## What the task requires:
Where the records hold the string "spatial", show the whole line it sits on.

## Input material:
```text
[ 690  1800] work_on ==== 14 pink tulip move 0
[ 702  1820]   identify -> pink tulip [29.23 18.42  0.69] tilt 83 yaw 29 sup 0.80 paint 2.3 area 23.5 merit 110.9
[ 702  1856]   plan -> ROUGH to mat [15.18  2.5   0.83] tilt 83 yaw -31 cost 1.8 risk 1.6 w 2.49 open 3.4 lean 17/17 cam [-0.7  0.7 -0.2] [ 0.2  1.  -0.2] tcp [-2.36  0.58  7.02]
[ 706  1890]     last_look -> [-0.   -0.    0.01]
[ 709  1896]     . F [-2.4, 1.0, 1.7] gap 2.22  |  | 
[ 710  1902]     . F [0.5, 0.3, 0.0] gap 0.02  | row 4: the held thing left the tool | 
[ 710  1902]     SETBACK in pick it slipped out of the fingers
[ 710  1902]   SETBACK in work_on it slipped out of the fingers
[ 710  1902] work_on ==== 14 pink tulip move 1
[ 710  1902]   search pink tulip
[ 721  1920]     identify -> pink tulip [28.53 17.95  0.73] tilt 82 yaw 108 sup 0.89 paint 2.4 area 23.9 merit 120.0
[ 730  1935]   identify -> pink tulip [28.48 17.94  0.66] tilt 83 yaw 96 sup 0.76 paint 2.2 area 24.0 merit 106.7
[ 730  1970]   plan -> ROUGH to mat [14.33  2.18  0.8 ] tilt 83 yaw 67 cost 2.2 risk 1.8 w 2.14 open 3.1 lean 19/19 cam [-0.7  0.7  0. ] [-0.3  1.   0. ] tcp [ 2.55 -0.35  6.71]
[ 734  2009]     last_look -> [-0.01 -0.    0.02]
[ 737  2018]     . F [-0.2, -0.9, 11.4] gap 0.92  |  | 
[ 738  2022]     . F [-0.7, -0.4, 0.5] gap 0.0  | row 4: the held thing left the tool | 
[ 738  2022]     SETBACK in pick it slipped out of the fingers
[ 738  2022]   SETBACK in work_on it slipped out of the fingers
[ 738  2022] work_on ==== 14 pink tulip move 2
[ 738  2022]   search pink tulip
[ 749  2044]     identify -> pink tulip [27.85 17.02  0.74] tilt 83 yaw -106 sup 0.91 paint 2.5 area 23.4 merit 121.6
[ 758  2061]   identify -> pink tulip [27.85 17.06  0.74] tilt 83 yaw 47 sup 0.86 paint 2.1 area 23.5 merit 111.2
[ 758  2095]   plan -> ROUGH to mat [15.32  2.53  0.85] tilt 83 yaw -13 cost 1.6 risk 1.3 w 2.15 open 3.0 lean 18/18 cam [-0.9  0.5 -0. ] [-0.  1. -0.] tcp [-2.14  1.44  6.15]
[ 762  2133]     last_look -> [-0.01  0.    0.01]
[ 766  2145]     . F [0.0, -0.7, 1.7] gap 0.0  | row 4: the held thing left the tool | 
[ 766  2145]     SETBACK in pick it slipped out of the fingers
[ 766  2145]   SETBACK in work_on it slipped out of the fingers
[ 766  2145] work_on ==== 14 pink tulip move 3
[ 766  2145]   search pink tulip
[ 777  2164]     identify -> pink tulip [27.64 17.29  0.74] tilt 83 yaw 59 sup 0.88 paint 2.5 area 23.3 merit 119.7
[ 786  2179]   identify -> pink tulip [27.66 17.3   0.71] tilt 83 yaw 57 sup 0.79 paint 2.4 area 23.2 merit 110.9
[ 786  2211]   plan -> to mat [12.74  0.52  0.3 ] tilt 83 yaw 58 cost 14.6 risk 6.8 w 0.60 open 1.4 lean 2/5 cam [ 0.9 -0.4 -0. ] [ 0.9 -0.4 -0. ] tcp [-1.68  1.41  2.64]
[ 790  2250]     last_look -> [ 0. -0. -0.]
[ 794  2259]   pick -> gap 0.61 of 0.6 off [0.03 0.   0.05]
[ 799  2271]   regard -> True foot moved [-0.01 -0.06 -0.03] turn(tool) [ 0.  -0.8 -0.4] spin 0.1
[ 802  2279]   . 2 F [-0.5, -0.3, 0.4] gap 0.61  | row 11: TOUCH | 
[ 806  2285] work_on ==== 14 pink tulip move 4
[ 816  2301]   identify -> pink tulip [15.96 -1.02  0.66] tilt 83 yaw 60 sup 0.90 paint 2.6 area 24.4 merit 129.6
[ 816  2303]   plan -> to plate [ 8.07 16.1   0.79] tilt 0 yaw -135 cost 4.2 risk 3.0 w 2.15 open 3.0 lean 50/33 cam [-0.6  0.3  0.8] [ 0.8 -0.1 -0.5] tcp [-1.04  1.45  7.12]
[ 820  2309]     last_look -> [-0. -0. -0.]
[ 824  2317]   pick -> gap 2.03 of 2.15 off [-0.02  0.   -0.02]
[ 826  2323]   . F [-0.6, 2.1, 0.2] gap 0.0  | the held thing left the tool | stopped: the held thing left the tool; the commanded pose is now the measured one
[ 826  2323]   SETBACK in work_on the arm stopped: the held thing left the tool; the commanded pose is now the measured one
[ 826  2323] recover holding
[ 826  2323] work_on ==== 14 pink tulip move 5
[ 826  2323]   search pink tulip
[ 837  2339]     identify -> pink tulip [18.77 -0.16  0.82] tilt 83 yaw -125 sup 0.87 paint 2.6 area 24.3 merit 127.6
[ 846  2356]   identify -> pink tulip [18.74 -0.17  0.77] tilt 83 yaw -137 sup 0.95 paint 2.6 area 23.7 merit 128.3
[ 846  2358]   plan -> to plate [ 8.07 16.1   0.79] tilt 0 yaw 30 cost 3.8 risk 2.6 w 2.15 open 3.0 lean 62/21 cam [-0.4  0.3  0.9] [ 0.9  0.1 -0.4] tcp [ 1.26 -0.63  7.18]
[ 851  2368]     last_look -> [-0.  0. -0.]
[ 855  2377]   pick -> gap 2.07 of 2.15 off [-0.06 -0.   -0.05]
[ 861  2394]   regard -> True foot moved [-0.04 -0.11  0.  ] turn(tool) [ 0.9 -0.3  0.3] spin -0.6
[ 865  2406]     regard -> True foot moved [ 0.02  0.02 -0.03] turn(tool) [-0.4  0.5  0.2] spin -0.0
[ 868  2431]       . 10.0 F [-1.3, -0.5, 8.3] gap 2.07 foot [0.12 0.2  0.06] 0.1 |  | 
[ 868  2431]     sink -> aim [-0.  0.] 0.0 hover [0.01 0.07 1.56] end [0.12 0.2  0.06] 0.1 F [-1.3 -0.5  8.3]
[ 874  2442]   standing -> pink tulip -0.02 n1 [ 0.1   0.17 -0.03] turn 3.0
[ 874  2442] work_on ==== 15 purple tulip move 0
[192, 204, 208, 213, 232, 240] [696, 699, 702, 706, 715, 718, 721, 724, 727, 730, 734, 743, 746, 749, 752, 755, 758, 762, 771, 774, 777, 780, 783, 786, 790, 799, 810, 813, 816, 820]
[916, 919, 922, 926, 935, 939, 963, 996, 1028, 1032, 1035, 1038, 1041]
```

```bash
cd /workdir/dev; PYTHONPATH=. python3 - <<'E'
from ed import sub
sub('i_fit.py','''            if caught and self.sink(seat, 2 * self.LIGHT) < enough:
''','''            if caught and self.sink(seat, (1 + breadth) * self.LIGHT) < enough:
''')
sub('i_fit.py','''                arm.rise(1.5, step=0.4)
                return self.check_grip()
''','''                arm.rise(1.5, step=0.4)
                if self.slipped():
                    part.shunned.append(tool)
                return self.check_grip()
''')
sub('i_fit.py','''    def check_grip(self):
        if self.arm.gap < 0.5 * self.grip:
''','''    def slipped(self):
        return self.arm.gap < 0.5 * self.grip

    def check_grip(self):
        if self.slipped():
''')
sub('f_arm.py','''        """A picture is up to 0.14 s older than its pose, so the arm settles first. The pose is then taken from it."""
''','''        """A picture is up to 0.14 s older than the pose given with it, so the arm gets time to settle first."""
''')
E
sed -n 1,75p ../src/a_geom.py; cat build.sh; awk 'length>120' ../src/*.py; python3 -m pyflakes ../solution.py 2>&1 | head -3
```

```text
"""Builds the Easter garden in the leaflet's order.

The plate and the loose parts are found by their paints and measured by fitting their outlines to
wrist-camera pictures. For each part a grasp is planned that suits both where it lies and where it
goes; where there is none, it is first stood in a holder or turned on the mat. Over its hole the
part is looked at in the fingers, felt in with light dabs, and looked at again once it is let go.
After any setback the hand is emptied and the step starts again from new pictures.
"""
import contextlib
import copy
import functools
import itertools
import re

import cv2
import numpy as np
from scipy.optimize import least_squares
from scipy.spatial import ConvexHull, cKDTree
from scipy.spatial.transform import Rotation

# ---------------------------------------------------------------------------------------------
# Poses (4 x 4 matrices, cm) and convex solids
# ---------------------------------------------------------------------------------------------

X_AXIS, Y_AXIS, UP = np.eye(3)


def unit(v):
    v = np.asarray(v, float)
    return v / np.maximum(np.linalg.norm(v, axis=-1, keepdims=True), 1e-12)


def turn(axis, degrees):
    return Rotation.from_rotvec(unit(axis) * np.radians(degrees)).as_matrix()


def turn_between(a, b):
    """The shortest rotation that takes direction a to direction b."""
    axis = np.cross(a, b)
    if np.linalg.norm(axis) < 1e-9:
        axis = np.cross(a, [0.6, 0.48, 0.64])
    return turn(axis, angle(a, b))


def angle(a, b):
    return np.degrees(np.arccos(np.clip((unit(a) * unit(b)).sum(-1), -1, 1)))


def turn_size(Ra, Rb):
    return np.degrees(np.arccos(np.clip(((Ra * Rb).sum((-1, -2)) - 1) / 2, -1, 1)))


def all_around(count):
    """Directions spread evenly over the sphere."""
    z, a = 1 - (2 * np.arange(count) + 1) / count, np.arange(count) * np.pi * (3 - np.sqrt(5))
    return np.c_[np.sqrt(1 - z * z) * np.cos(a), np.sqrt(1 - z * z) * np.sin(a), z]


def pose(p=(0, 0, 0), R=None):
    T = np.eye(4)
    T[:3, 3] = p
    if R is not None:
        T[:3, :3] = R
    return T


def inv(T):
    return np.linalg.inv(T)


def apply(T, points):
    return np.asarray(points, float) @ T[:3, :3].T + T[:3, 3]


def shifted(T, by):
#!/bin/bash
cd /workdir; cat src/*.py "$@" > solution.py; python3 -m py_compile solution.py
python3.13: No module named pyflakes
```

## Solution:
from scipy.spatial import ConvexHull, cKDTree
from scipy.spatial.transform import Rotation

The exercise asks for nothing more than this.